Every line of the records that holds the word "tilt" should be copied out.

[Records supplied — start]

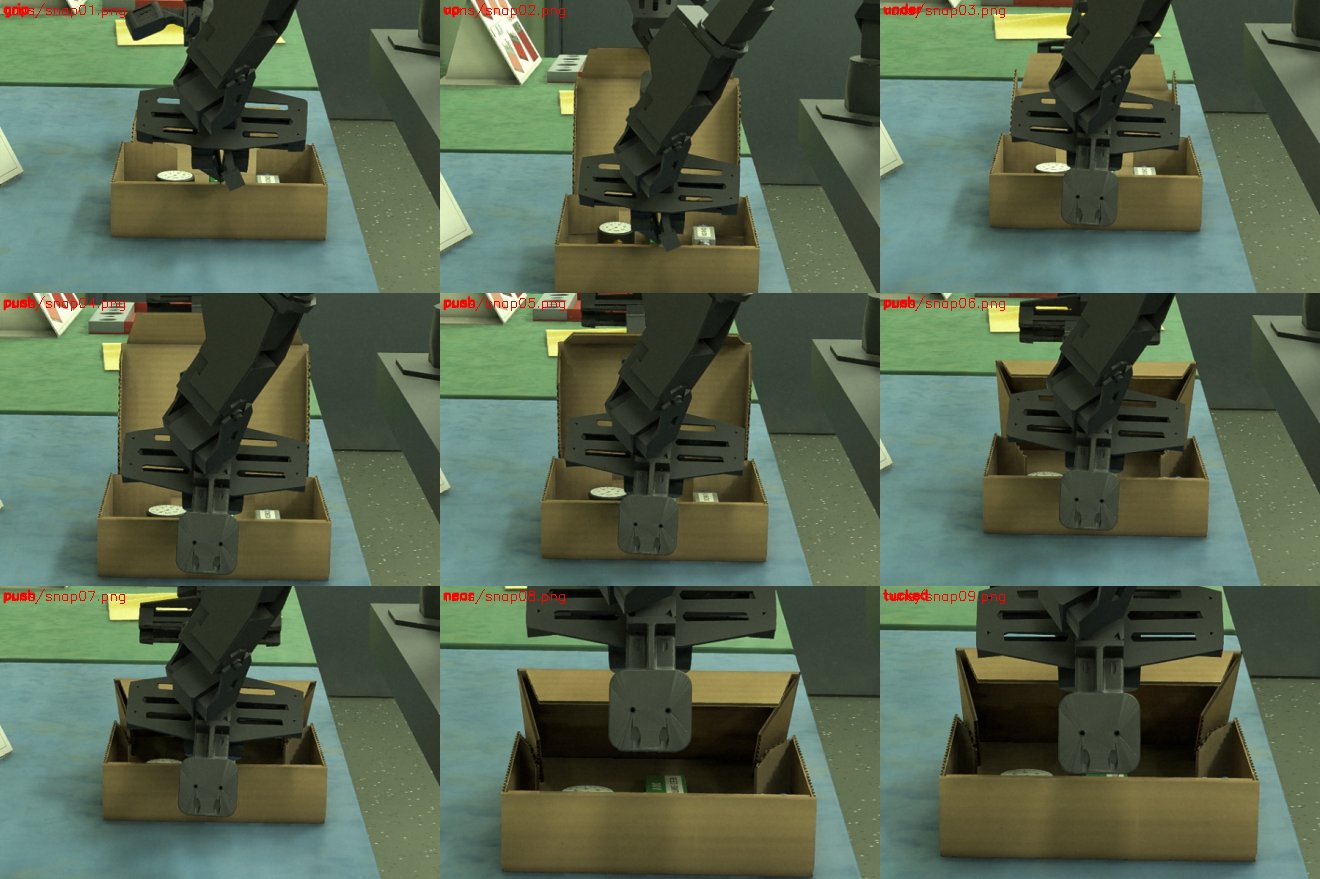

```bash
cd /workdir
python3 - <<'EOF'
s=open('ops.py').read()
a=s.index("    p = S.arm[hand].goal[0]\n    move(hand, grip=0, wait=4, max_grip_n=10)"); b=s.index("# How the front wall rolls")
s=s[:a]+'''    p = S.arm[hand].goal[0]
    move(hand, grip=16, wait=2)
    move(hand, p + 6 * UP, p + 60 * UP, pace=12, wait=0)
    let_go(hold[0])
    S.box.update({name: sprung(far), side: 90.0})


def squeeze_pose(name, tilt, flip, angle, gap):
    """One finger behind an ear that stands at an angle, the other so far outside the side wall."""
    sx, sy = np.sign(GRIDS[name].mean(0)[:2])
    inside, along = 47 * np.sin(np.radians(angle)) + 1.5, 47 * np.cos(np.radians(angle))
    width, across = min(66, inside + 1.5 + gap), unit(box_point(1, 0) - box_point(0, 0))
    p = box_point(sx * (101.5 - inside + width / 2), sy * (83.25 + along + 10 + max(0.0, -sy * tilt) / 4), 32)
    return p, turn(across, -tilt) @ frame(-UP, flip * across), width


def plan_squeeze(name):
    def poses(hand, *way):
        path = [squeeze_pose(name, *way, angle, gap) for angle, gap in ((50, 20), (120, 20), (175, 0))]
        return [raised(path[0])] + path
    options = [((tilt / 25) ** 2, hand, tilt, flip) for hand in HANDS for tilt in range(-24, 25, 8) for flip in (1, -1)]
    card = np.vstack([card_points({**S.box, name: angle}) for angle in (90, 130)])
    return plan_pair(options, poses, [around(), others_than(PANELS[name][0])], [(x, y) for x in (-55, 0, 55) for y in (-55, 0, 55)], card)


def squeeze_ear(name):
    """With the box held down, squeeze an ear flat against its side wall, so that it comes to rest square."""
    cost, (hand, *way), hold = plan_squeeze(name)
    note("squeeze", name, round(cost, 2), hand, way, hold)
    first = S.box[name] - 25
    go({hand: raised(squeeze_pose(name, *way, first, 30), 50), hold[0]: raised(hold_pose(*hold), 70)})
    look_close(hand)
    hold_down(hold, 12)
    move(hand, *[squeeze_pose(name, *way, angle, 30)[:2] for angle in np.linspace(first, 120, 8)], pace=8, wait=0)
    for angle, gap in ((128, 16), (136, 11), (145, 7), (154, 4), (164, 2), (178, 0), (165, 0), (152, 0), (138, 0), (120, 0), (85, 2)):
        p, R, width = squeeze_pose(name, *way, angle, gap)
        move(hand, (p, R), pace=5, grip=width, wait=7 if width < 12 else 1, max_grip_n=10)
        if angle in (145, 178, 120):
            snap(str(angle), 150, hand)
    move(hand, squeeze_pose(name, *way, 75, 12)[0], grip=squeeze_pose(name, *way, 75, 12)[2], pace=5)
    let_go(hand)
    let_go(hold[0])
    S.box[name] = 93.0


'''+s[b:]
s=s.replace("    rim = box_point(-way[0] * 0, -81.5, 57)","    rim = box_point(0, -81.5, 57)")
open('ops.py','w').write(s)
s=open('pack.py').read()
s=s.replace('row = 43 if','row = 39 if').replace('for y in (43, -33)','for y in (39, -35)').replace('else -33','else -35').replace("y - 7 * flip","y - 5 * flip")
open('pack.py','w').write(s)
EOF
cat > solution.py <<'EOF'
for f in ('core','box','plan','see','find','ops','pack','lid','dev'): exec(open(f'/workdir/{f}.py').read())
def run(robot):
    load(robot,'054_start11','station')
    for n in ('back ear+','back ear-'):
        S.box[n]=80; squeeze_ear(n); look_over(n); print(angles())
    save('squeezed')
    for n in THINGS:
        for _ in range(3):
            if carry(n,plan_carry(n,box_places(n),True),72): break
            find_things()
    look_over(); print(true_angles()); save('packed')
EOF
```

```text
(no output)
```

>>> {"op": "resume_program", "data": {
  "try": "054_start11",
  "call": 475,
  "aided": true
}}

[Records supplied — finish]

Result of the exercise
def squeeze_pose(name, tilt, flip, angle, gap):
    p = box_point(sx * (101.5 - inside + width / 2), sy * (83.25 + along + 10 + max(0.0, -sy * tilt) / 4), 32)
    return p, turn(across, -tilt) @ frame(-UP, flip * across), width
    options = [((tilt / 25) ** 2, hand, tilt, flip) for hand in HANDS for tilt in range(-24, 25, 8) for flip in (1, -1)]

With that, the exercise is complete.